The first time Louis really describes Lestat:

He came in from the courtyard, opening the French doors without a sound,
a tall fair-skinned man with a mass of blond hair and a graceful, almost feline quality to his movements. And gently, he draped a shawl over my sister’s eyes and lowered the wick of the lamp… His gray eyes burned with an incandescence, and the long white hands which hung by his sides were not those of a human being… the moment I saw him, saw his extraordinary aura and knew him to be no creature I’d ever known, I was reduced to nothing. 

When Lestat is about to turn Louis, it’s so endearing, and there’s comedy in here, as well as some dubious consent, it’s just excellent.

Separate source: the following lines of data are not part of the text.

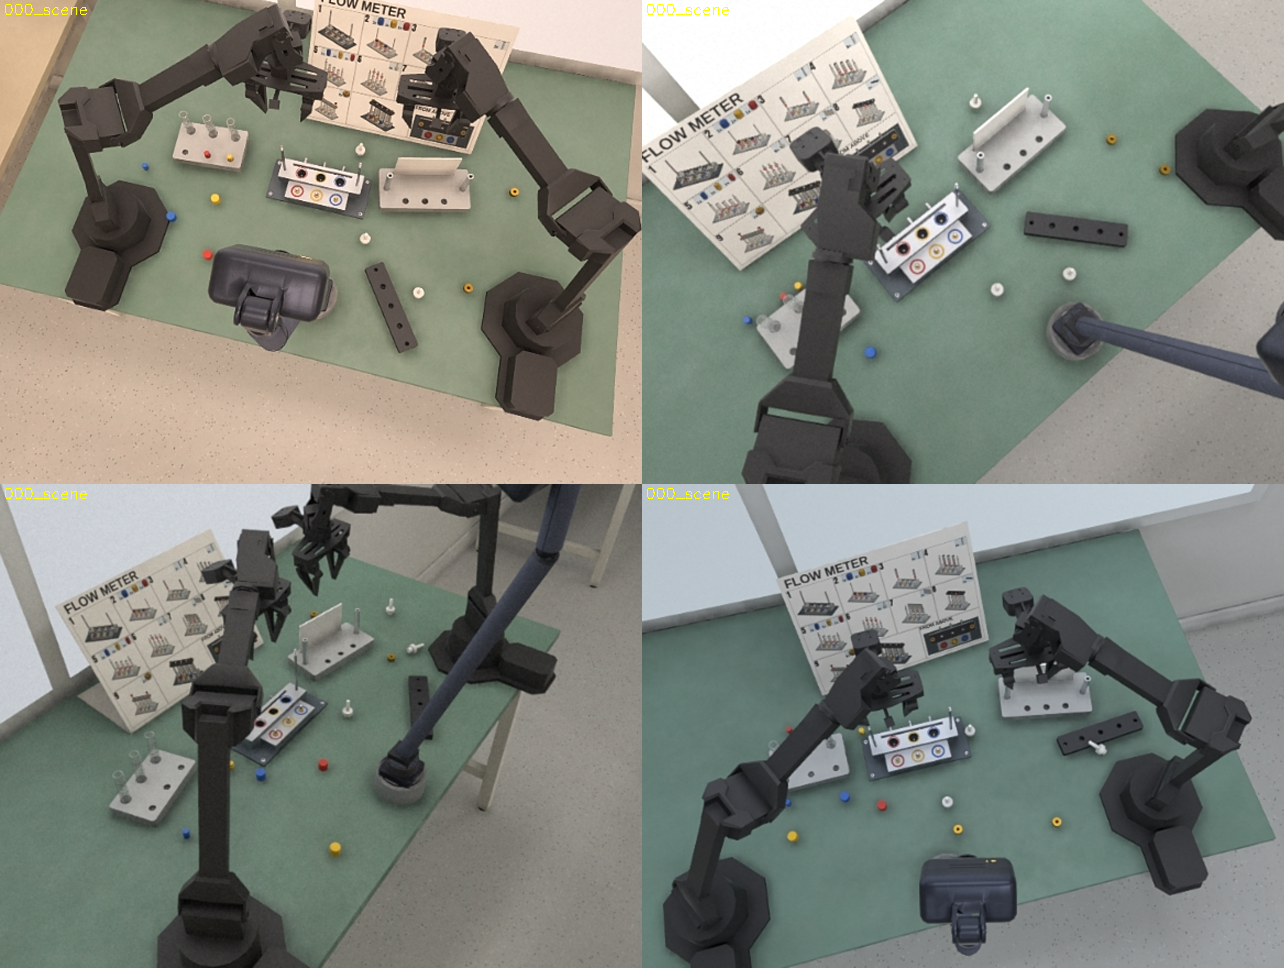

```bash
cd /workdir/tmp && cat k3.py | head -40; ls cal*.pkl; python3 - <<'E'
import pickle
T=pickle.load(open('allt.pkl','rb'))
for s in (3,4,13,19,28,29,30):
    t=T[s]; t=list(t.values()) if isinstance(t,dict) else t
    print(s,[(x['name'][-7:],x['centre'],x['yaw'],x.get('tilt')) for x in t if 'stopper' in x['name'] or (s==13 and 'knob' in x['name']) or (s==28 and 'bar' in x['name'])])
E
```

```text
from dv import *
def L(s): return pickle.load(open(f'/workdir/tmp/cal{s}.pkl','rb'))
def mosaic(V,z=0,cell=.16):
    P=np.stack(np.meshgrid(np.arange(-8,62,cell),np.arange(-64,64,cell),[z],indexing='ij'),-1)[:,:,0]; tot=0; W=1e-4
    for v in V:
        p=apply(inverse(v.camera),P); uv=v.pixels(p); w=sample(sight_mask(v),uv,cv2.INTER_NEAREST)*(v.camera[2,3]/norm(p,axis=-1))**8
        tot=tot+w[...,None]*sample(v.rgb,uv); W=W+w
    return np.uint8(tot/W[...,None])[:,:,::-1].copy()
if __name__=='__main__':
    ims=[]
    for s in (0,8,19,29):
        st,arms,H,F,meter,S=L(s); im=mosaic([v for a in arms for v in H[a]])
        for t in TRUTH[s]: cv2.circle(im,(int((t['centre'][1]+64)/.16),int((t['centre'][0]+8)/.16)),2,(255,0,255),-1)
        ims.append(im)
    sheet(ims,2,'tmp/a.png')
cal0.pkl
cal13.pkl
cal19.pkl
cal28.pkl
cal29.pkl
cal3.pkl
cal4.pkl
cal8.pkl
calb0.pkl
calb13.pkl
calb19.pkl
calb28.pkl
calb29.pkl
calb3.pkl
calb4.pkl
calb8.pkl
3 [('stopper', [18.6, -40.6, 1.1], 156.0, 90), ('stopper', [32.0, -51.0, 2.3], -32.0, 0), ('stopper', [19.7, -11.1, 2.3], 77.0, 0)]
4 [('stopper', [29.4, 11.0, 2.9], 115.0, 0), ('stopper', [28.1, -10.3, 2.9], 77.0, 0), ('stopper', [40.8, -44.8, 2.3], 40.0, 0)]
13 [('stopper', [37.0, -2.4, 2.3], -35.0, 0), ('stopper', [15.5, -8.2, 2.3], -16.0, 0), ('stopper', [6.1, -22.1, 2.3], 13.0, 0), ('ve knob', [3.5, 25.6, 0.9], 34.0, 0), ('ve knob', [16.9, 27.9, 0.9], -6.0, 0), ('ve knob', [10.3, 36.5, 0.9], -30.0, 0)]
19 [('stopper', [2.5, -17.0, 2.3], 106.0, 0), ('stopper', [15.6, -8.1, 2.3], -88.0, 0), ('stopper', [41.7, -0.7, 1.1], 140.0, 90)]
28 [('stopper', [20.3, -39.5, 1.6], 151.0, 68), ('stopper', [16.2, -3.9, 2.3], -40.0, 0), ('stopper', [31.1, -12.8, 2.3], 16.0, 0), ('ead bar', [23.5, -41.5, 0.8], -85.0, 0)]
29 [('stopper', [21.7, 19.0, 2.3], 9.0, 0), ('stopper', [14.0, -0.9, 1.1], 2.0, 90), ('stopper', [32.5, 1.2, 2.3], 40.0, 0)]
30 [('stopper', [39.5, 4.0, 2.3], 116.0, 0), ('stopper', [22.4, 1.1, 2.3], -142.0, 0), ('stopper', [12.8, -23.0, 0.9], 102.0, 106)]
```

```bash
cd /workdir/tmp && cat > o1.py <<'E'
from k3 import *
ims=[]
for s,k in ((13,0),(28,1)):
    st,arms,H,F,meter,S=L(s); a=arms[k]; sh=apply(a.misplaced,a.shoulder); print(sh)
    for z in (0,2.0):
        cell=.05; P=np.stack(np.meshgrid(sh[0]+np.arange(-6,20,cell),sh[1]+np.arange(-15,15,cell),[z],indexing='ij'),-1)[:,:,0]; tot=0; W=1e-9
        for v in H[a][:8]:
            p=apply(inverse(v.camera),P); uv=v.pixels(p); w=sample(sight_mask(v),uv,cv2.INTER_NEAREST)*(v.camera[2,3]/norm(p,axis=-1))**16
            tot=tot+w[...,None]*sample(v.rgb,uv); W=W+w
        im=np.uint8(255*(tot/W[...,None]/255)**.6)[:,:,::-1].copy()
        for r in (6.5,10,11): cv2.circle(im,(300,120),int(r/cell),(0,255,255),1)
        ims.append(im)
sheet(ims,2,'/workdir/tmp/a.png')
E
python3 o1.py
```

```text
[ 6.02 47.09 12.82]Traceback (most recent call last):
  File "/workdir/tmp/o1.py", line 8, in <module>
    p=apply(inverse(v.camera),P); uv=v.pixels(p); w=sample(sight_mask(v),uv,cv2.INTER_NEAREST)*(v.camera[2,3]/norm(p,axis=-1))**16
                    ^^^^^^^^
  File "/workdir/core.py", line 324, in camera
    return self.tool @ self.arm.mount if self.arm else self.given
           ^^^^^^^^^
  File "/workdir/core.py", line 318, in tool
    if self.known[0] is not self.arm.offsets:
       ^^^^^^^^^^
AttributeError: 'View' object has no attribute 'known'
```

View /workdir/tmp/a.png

But there was no time for courage. Or shall I say, there was no time in Lestat’s plan for anything but his plan. `Now listen to me, Louis,’ he said, and he lay down beside me now on the steps, his movement so graceful and so personal that at once it made me think of a lover. I recoiled… 

…I wanted to struggle, but he pressed so hard with his fingers that he held
my entire prone body in check; and as soon as I stopped my abortive attempt at rebellion, he sank his teeth into my neck.”

Omg, Lestat telling his dad to get off his back about his lifestyle is priceless:

“[Lestat] was in his father’s bedroom meantime, telling the old man good-bye, that he would return in the morning. ‘But where do you go, why must you live by such a schedule!’ the old man demanded, and Lestat became impatient.

… `I take care of you, don’t I? I’ve put a better roof over your head
than you ever put over mine! If I want to sleep all day and drink all night, I’ll do it, damn you!’ The old man started to whine.”